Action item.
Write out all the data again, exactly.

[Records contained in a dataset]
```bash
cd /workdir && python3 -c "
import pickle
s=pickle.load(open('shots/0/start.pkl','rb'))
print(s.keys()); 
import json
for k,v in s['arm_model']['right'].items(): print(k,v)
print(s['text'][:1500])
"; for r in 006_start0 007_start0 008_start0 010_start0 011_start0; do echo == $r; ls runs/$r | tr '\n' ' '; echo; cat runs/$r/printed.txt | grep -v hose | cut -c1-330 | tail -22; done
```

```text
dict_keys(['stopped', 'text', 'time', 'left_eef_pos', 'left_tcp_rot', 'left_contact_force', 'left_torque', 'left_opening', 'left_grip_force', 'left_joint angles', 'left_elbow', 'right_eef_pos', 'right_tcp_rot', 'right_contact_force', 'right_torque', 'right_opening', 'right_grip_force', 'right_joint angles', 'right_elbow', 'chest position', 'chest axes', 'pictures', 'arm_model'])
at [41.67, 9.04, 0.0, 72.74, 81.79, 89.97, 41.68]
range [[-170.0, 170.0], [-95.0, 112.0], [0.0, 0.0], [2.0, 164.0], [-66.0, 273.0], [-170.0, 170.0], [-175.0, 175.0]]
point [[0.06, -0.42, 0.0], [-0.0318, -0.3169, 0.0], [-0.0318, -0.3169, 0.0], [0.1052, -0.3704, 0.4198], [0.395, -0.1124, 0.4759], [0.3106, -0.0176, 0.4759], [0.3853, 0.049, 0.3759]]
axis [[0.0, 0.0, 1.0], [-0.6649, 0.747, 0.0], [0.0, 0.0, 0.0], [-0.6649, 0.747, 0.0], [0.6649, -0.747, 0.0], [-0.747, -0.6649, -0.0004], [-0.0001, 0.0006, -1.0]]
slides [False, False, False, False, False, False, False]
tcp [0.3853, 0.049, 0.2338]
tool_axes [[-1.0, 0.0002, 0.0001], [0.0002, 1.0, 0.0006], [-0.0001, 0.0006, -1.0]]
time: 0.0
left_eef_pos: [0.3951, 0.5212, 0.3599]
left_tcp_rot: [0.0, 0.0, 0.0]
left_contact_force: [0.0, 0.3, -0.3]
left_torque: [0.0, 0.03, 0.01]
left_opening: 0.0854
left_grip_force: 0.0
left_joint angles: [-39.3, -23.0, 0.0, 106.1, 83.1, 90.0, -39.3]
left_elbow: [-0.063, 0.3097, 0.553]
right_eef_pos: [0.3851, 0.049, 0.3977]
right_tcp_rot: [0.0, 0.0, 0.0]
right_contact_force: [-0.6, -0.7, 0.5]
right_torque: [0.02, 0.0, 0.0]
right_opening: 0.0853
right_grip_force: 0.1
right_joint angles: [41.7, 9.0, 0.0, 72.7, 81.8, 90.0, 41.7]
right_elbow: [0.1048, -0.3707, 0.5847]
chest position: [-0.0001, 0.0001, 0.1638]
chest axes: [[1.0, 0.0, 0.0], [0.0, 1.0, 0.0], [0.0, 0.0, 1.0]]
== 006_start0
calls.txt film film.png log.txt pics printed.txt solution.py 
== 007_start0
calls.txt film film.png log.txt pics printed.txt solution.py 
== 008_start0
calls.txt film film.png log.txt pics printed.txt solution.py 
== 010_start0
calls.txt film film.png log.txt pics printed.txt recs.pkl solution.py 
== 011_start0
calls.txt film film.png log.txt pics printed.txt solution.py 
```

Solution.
```bash
cd /workdir && python3 -c "
import pickle
s=pickle.load(open('shots/0/start.pkl','rb'))
print(s.keys()); 
import json
for k,v in s['arm_model']['right'].items(): print(k,v)
print(s['text'][:1500])
"; for r in 006_start0 007_start0 008_start0 010_start0 011_start0; do echo == $r; ls runs/$r | tr '\n' ' '; echo; cat runs/$r/printed.txt | grep -v hose | cut -c1-330 | tail -22; done
```

```text
dict_keys(['stopped', 'text', 'time', 'left_eef_pos', 'left_tcp_rot', 'left_contact_force', 'left_torque', 'left_opening', 'left_grip_force', 'left_joint angles', 'left_elbow', 'right_eef_pos', 'right_tcp_rot', 'right_contact_force', 'right_torque', 'right_opening', 'right_grip_force', 'right_joint angles', 'right_elbow', 'chest position', 'chest axes', 'pictures', 'arm_model'])
at [41.67, 9.04, 0.0, 72.74, 81.79, 89.97, 41.68]
range [[-170.0, 170.0], [-95.0, 112.0], [0.0, 0.0], [2.0, 164.0], [-66.0, 273.0], [-170.0, 170.0], [-175.0, 175.0]]
point [[0.06, -0.42, 0.0], [-0.0318, -0.3169, 0.0], [-0.0318, -0.3169, 0.0], [0.1052, -0.3704, 0.4198], [0.395, -0.1124, 0.4759], [0.3106, -0.0176, 0.4759], [0.3853, 0.049, 0.3759]]
axis [[0.0, 0.0, 1.0], [-0.6649, 0.747, 0.0], [0.0, 0.0, 0.0], [-0.6649, 0.747, 0.0], [0.6649, -0.747, 0.0], [-0.747, -0.6649, -0.0004], [-0.0001, 0.0006, -1.0]]
slides [False, False, False, False, False, False, False]
tcp [0.3853, 0.049, 0.2338]
tool_axes [[-1.0, 0.0002, 0.0001], [0.0002, 1.0, 0.0006], [-0.0001, 0.0006, -1.0]]
time: 0.0
left_eef_pos: [0.3951, 0.5212, 0.3599]
left_tcp_rot: [0.0, 0.0, 0.0]
left_contact_force: [0.0, 0.3, -0.3]
left_torque: [0.0, 0.03, 0.01]
left_opening: 0.0854
left_grip_force: 0.0
left_joint angles: [-39.3, -23.0, 0.0, 106.1, 83.1, 90.0, -39.3]
left_elbow: [-0.063, 0.3097, 0.553]
right_eef_pos: [0.3851, 0.049, 0.3977]
right_tcp_rot: [0.0, 0.0, 0.0]
right_contact_force: [-0.6, -0.7, 0.5]
right_torque: [0.02, 0.0, 0.0]
right_opening: 0.0853
right_grip_force: 0.1
right_joint angles: [41.7, 9.0, 0.0, 72.7, 81.8, 90.0, 41.7]
right_elbow: [0.1048, -0.3707, 0.5847]
chest position: [-0.0001, 0.0001, 0.1638]
chest axes: [[1.0, 0.0, 0.0], [0.0, 1.0, 0.0], [0.0, 0.0, 1.0]]
== 006_start0
calls.txt film film.png log.txt pics printed.txt solution.py 
== 007_start0
calls.txt film film.png log.txt pics printed.txt solution.py 
== 008_start0
calls.txt film film.png log.txt pics printed.txt solution.py 
== 010_start0
calls.txt film film.png log.txt pics printed.txt recs.pkl solution.py 
== 011_start0
calls.txt film film.png log.txt pics printed.txt solution.py 
```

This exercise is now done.